Brewers activate Andrew McCutchen; Trevor Kelley option at AAA class

Nearly two weeks after he was first placed on the COVID injured list, Milwaukee Brewers designated hitter Andrew McCutchen has been activated ahead of Friday night’s game against the Washington Nationals at American Family Field.

McCutchen was cleared to join the team on Monday afternoon and spent the next few days training to reacclimate his body to playing condition after missing time with the virus.

“It was just a matter of time and there was no specific test he needed to pass,” Brewers manager Craig Counsell said. “Just more days of running and feeling good.”

McCutchen is batting .240 with a .641 OPS and two home runs in 25 games this season.

Reliever Trevor Kelley was opted for Class AAA in a corresponding move.

Closer Josh Hader was also back with the team after missing Wednesday’s game while dealing with a family situation.

A milestone precedes the list change

A game, a win, a plane ticket to Nashville for Kelley.

Kelley picked up his first major league career victory in Wednesday’s win over the Braves, but is now returning to the minors.

Milwaukee Brewers reliever Trevor Kelley

In one short stint, however, the right-hander showed what the Brewers organization envisions of him.

Kelley comes across as an old-school pitcher. No video. No analysis. Tell him when to enter the game, give him the ball and let him work.

So when a few weeks into his first spring training with the Brewers this year, he was informed of a significant change the organization thought he should make to his pitching profile with data at support, it was normally the kind of thing that Kelley wouldn’t have been all that receptive to.

“In the past, other teams were like, ‘This, this, that, you gotta do it,’ and that never clicked in an authentic way to me,” Kelley said.
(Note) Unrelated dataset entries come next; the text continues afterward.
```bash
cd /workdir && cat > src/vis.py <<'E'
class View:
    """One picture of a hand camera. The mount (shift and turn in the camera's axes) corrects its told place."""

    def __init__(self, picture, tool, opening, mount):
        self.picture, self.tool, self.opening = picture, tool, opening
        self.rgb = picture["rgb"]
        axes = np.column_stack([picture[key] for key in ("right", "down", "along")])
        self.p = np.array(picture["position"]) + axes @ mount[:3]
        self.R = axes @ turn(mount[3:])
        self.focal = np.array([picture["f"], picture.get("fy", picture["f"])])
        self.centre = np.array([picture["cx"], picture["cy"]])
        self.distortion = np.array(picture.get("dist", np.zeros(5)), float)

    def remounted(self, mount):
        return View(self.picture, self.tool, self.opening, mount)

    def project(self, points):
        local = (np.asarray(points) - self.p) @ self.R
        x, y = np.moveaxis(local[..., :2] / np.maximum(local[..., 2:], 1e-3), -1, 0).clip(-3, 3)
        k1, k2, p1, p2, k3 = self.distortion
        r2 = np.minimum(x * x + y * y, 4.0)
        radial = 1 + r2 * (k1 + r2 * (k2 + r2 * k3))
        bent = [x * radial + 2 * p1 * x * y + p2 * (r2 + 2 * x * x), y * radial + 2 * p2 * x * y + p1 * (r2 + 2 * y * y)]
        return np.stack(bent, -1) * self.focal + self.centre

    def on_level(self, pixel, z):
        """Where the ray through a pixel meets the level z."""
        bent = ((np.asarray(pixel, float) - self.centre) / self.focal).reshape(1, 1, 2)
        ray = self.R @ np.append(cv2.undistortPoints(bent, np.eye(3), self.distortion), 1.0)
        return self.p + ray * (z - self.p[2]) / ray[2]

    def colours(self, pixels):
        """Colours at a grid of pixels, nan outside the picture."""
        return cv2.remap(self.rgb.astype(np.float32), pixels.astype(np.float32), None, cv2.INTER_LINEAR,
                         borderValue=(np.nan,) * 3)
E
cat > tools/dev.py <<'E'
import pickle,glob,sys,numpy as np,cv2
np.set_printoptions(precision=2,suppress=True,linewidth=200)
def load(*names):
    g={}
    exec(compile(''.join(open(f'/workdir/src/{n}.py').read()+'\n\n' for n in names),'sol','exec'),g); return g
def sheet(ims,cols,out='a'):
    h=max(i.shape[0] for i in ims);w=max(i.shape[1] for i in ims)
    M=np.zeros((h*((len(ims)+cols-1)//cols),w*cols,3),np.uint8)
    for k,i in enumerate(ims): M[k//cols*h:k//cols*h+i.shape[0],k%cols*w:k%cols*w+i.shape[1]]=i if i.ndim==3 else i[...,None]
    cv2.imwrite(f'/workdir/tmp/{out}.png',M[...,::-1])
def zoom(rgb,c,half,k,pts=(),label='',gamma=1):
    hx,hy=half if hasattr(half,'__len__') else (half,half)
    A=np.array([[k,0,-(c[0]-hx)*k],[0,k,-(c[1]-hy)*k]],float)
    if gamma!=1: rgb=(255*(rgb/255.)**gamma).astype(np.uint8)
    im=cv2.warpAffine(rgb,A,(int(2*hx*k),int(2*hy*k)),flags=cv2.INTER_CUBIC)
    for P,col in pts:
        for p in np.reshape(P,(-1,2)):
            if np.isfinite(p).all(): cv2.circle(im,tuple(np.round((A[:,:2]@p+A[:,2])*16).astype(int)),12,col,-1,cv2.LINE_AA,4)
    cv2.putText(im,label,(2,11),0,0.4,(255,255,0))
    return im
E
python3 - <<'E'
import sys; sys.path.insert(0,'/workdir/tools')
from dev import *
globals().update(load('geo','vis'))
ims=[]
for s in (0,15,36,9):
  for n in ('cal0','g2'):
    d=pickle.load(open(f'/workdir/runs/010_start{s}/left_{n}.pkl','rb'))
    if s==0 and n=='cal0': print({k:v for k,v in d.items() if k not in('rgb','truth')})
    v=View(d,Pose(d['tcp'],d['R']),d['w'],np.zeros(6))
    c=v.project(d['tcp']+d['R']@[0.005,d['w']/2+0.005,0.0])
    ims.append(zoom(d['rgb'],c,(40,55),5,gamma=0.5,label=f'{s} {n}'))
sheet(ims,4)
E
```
A lead player pitched from a funky right-sided arm lunge, Kelley pitched for six pro seasons, including two major league stints, in three organizations. He had a certain way of throwing – a clean mix of downward sinkers and glove-side curve balls. For the most part, it worked; in 300 minor league innings, he has a 2.18 ERA.

But when the Brewers broke down data from Kelley’s early runs in their Phoenix complex’s pitching lab and presented their proposal for how Kelley should attack batters, it was personalized and broken down in a way that had sense for the old repechage of the 36th round. to take.

Milwaukee told him why the numbers said he would have to lean heavily on his sinker and try to throw it high in the zone despite his walking speed, but that was not all. They also provided a comparison of a different pitcher’s lead with similar traits to his own and showed how he played when high.

“It just lifted my eyes,” Kelley said. “Like really? Just believing in that pitch is what they’re doing a really good job at.

With Nashville, he used his fastball to allow a run and strikeout 17 in 13 innings.

“That’s what really helped me,” Kelley said. “I just live off my fastball, knowing how good my fastball can be. Get the ball at the top of the area, then shuffle here and there at the bottom, just sticking with my guns. I knew I had it, but with the analytics behind it, it really helped me get off to a good start and feel like I belonged here.

On Kelley’s second day with the Brewers on Wednesday, Josh Hader was closer to the team for a family situation and trainer Brad Boxberger was unavailable due to recent usage. Counsell turned to the new player in an 11th inning tie.

On Kelley’s first-ever major league pitch in 21 months, Travis d’Arnaud hit a bleed against the shift for a single that scored the runner who started the inning second. That would be all the Braves would get, however, in a situation where allowing just one run is considered doing the job.

Kelley did so by casting sinkers for 13 of 15 pitches, nine of which were elevated. He hit one and the hardest hit ball against him was 79 mph.

When Keston Hiura started the bottom half of the inning with a home run, he made Kelley a winner for the first time in his 15th major league game.

Then it was back to Nashville. As the life of a baseball player sometimes goes.